Topiaria traverse un paysage de fosse commune. Les morceaux de légumes fermentent. Ça grouille. Elle voit que la terre déborde. Elle cherche la sortie de ce jardin en putréfaction. Une courge encore bien en chair remonte à la surface. Le potager n’est potager qu’à la surface. Ce que la cucurbite a de plus profond c’est sa peau. Son corps est mailloté dans des langes serrés qui s’effilochent. C’est le spectre du commencement de l’existence qui n’en finit pas de se former. Plantée sur le tas de fumier une larve est revenue narguer la terre. Le jardinier ne sent plus sa tête ulcérée et son corps troué. Il est traversé par des vers :

Homme
J’ai les yeux plus gros que les couilles
Je vous regarde avec toute l’horreur
De mon amour.

Femme
Ouvre ta gueule, béat,
Que je me mette à prier.

Homme, femme
Moi, j’ai la tête qui me sort des fesses
Ça m’empêche de penser.

Enfant
Maman, arrête de me mordre
Ça va me faire jouir.

 [2]

Topiarius voit les chancres de la gale même dans la plus épanouie des fleurs. Il guette la maladie d’une rose en pleine santé. Il ne cherche que le désastre, la sauvagerie et les gestes obscènes infligés à un enfant. Il se découpe comme un bifteck, il est tantôt morceau de viande, tantôt boucher. Depuis le temps de la première épidémie le jardinier voit la mort partout à l’œil nu et d’un coup de pioche. Il désherbe des ossements. Il engraisse ses plates-bandes avec du sang contaminé. Il déracine des citrouilles purulentes dont il mange la morve sans prier.

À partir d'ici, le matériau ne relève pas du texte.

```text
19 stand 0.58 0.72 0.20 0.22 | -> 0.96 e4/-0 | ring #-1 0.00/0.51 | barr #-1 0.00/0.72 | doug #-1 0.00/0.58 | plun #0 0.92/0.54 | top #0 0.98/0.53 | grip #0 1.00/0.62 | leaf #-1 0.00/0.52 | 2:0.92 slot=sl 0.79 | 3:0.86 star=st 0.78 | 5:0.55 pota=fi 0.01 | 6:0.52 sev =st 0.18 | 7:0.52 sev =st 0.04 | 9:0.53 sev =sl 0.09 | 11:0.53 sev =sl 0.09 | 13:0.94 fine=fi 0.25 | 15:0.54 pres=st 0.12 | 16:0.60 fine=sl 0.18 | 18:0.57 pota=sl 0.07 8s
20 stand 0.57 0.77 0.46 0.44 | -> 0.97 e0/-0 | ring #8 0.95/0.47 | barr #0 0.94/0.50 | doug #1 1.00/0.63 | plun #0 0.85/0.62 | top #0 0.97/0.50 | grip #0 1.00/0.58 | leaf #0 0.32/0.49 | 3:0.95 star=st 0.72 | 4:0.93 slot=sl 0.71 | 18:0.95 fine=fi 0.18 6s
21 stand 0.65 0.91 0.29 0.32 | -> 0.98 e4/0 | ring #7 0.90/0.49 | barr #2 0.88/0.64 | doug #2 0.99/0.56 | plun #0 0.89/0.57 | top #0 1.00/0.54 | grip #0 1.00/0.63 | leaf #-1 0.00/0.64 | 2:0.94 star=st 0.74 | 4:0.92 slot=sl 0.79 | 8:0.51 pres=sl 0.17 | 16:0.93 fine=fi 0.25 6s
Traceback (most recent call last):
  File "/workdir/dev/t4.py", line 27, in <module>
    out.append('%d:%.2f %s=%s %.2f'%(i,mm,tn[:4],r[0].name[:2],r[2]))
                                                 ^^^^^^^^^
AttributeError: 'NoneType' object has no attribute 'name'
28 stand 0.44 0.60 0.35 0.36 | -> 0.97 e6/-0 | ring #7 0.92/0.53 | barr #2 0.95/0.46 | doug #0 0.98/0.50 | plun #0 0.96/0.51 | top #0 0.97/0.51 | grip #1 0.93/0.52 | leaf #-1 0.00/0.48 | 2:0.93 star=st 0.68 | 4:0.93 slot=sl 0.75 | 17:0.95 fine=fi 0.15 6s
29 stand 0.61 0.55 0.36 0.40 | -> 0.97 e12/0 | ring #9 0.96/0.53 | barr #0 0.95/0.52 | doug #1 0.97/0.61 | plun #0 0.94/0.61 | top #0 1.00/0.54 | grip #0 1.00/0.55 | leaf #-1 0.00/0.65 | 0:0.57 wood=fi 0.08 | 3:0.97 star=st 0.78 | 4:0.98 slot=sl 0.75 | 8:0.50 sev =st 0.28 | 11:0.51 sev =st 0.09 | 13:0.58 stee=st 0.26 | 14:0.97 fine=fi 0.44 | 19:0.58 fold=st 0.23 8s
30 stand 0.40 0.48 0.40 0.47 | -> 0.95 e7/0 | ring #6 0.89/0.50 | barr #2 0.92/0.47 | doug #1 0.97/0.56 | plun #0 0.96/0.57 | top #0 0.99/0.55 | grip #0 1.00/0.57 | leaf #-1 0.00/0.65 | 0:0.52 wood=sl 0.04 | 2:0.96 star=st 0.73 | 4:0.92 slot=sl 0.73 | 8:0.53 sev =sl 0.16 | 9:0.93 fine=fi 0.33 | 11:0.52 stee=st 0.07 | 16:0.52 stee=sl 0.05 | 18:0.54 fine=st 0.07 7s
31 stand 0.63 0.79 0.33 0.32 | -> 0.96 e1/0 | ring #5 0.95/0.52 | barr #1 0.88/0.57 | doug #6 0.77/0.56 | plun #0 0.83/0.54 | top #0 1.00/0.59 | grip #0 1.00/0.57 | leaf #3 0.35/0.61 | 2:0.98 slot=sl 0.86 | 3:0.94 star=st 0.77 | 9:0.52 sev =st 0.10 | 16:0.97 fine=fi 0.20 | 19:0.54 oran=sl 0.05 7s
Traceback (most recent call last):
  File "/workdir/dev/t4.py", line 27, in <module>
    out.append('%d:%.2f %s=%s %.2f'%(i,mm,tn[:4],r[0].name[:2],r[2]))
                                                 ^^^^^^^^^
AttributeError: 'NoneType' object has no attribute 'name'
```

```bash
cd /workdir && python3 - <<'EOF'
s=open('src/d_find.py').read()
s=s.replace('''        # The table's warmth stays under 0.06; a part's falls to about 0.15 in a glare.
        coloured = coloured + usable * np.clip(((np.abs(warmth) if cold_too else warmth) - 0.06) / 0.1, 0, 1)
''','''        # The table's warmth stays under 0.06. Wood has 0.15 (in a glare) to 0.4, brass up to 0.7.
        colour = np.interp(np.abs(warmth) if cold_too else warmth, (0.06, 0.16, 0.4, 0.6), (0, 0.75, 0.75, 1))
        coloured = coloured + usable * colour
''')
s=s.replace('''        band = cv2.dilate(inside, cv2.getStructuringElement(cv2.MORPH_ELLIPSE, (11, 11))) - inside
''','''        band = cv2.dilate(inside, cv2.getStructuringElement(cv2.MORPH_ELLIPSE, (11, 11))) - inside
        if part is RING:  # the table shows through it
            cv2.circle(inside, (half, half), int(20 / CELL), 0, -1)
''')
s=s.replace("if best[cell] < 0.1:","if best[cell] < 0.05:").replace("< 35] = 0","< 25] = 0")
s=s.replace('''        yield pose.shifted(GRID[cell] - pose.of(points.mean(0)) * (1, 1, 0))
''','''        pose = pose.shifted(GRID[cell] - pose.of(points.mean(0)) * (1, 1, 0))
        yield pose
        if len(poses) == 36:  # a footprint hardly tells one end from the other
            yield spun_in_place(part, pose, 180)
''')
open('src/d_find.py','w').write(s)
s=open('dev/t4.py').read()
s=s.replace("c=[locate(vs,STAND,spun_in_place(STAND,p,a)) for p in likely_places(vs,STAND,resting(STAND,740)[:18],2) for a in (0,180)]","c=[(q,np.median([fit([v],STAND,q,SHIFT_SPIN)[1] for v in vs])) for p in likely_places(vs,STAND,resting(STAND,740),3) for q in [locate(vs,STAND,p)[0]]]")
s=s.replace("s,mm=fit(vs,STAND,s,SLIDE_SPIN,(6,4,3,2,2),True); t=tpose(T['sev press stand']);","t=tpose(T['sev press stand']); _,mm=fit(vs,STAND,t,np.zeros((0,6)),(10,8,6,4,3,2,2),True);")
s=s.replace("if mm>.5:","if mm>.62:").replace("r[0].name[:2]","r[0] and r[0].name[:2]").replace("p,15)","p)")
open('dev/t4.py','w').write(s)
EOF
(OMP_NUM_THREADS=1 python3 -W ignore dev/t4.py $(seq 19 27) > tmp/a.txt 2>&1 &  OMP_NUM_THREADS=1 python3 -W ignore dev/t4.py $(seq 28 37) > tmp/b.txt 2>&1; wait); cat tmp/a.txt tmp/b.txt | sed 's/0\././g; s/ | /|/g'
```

Elles sont toutes là. Remontées des lieux ordinaires d’un petit jardin potager : les abîmées, les bosselées, les saccagées, les culbutées, les déglinguées, les estropiées, les gonflées et les dégonflées et les moisies des pédoncules et les trois paires de cordon ombilical et l’érysipèle, la substance en ébullition entre la tige et les graines. L’ombre du feu Saint-Antoine dessine et écrit au travers d’un jardin des maléfices. Trois lettres tracent au même moment le refus et l’acceptation. À la manière de la citrouille du conte, une courge un peu moins ulcérée que les autres attend un moyen de transport. Un carrosse de deux fois trois lettres avance et recule vers elle à travers un OUI et un NON.

27 novembre 2012
T T+

[1Le fameux « fond » de Klee serait alors l’espace [le jardin clos] où dessin et texte demeurent en travail au sens de « in progress/ blurring of art and life ».

[2Claude Louis-Combet, Le Conciliabule,
Dado, Éditions Virgile, 2012, pp 27-32.